Over 2 years (2018 spring to 2020 spring), you’ve reduced your 1500m time by 6 minutes (almost 20%)! That’s huge for us AO swimmers and you’re likely at a point where your gains are going to be incremental steps and not huge leaps. As others have suggested, maybe it’s time to try some additional speed work for a while and see what happens. Often times you just need a change in training stimulus.
I agree. Overall there has been progress. There have been interruptions which will throw off steady/consistent progress. These interruptions can kill progress/momentum. I was in the best swim shape of my adult life last March. Pools got closed for 3 months. I was good about doing dryland exercises, but it only helped mitigate the loss of swim fitness. I was back in the pool the end of May and have been working hard ever since then to get back to where I was. Despite higher frequency and slightly more volume, I’m still not back. Part of that could be that I’m battlling age (54yo), but I refuse to believe that so far.

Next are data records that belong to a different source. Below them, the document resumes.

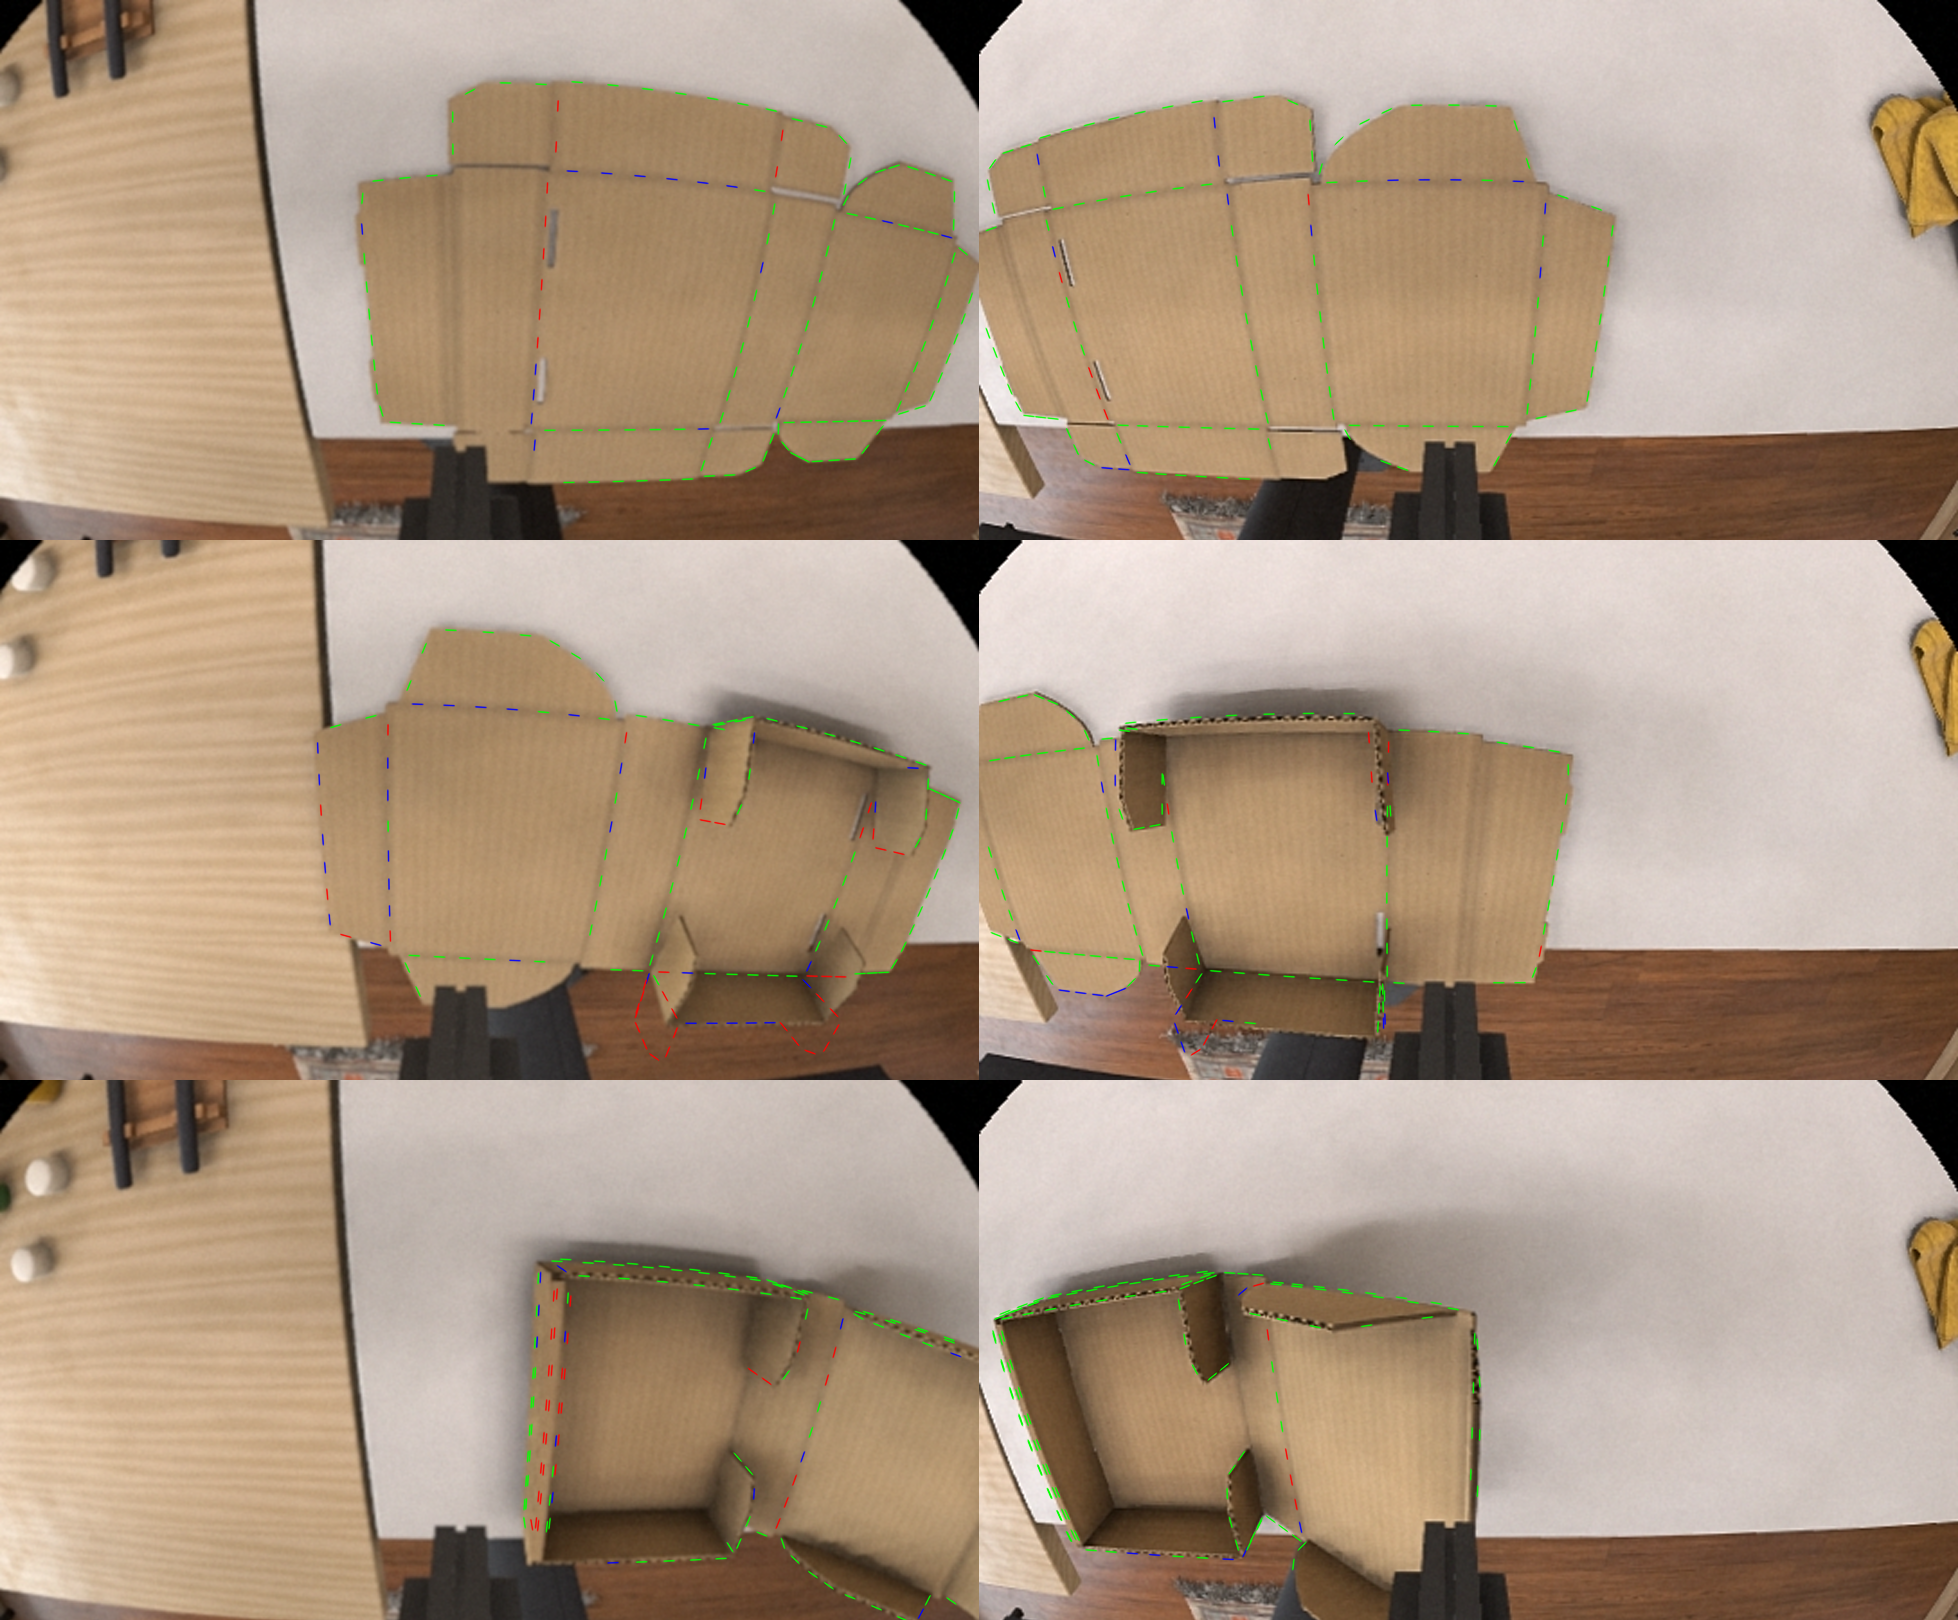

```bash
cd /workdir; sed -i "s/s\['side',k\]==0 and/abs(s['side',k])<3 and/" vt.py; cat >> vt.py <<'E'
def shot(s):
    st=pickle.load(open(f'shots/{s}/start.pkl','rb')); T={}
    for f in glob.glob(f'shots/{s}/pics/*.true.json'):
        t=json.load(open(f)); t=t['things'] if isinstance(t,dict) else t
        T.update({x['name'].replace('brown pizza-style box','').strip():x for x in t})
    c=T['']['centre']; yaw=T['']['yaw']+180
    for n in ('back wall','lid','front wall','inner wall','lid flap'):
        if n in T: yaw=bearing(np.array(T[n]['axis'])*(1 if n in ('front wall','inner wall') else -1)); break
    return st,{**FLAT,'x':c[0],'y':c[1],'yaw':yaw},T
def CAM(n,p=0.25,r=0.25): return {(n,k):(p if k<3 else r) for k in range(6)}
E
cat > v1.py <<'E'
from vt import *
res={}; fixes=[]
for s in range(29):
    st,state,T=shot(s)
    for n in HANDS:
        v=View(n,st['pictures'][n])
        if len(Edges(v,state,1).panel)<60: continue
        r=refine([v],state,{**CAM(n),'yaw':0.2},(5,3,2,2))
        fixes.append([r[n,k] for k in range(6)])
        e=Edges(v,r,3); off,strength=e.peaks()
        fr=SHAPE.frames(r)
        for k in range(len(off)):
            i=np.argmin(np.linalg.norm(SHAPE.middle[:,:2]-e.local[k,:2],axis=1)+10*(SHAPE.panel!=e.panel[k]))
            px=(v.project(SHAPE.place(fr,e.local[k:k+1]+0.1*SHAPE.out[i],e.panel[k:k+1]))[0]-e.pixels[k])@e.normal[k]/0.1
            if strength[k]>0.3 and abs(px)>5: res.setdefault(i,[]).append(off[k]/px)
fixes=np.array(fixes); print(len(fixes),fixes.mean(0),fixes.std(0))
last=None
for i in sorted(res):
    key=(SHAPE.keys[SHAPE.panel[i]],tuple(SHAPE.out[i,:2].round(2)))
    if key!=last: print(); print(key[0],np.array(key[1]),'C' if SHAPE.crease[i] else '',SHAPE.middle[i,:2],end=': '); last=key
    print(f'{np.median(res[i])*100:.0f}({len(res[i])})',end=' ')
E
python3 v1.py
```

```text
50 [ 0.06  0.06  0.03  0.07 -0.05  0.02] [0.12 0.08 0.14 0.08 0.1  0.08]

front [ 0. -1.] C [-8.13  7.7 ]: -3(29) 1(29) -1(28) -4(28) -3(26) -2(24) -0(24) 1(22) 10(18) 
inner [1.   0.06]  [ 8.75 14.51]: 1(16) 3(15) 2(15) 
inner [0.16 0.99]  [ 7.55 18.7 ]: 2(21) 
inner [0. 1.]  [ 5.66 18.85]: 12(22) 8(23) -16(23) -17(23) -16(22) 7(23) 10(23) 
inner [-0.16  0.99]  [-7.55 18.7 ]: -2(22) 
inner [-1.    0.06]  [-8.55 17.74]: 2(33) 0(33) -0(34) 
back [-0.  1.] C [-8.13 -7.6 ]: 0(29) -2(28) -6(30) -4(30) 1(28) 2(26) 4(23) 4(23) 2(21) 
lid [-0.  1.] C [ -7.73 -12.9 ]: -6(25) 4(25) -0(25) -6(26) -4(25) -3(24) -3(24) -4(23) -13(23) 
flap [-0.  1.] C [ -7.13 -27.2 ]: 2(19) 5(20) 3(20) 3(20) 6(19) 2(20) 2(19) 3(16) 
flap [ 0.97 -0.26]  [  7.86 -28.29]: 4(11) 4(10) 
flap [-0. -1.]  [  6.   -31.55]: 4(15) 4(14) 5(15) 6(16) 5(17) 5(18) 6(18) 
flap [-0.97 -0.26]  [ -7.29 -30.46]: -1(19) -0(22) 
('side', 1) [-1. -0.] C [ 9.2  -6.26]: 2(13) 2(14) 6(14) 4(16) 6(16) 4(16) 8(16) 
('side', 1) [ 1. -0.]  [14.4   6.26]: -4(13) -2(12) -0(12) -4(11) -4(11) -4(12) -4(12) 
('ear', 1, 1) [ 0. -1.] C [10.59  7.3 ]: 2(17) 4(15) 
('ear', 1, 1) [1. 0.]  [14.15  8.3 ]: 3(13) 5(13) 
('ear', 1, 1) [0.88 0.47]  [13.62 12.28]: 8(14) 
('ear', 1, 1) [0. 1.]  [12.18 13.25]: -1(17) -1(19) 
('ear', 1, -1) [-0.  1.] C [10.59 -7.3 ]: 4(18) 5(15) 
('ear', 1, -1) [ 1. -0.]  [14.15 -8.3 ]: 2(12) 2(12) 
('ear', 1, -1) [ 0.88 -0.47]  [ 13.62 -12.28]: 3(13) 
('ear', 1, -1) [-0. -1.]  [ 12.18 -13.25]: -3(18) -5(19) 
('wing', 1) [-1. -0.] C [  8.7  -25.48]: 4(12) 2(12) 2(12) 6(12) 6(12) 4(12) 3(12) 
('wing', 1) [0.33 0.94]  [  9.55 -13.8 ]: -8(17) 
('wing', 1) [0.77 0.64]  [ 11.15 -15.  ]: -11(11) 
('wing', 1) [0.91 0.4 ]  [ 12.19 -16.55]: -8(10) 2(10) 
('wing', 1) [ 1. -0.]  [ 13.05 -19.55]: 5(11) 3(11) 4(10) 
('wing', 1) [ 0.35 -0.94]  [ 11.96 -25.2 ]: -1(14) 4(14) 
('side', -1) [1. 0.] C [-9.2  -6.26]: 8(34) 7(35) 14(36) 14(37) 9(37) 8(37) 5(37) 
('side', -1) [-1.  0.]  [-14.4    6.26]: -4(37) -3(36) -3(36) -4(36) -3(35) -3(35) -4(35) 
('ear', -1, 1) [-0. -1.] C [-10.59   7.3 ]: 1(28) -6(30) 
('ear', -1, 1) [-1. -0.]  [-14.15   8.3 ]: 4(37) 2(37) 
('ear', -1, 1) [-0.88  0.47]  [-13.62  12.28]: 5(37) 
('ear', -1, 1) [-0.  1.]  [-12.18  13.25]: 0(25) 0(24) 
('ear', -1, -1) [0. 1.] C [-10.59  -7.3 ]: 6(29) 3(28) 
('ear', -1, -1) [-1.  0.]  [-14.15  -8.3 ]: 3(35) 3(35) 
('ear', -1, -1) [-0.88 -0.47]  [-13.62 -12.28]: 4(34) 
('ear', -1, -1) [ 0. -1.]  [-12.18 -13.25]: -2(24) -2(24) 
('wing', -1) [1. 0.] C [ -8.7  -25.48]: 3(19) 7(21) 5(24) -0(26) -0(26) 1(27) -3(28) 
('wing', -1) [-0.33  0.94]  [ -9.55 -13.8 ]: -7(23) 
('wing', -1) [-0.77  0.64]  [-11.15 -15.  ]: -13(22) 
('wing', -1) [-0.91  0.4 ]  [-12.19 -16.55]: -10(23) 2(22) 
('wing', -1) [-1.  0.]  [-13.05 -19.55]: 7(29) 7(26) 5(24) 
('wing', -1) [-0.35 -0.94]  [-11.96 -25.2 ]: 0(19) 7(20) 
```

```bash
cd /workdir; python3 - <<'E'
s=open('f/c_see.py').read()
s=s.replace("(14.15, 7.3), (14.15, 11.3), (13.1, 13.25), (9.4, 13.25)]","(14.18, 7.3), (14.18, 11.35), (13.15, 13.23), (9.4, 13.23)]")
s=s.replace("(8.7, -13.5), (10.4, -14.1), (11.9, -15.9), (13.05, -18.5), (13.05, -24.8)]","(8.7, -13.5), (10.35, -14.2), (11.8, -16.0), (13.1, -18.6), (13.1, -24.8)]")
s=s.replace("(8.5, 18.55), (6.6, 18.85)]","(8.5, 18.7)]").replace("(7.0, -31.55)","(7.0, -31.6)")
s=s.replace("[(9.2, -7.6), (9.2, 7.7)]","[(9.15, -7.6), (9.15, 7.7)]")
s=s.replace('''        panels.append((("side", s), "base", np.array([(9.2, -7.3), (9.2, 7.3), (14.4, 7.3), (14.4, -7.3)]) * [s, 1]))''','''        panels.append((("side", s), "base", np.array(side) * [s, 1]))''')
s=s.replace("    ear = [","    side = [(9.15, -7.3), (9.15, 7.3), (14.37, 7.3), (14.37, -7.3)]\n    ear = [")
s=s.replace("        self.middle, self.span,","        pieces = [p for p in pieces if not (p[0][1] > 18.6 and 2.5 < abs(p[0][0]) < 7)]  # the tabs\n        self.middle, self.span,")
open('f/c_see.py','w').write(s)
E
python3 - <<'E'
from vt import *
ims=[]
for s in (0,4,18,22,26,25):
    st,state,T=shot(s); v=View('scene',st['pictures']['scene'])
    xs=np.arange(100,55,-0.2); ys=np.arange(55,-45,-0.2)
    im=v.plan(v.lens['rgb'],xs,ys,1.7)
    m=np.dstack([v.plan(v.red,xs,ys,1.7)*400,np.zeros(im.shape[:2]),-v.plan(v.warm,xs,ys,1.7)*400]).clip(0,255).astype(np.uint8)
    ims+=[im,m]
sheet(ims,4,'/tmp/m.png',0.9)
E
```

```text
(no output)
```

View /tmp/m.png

To the OP, as others have said, really long, slow swimming isn’t going to help you get faster. My gains in the pool have come when I have cut out/reduced long continuous swims and have focused on sets of 100’s, 200’s up to 400’s. The guy who broke the Hawaiian Ironman swim course record a couple of years ago did it by training sets of 400 repeats. I asked a FOP swimmer what his swim training looks like and he said he does no sets longer than 400. Keep working! You’ll get there! Focus on shorter, harder sets. Good luck!
I’ll focus on speed work in the coming half a year. It really worked in the past 2019 - 2020 winter and I estimated that I dropped about 4 seconds per 100 over 2 months.
What I did was a USRPT set with the following simple rules:
- set a target time and try to make 30 x 100 m of it.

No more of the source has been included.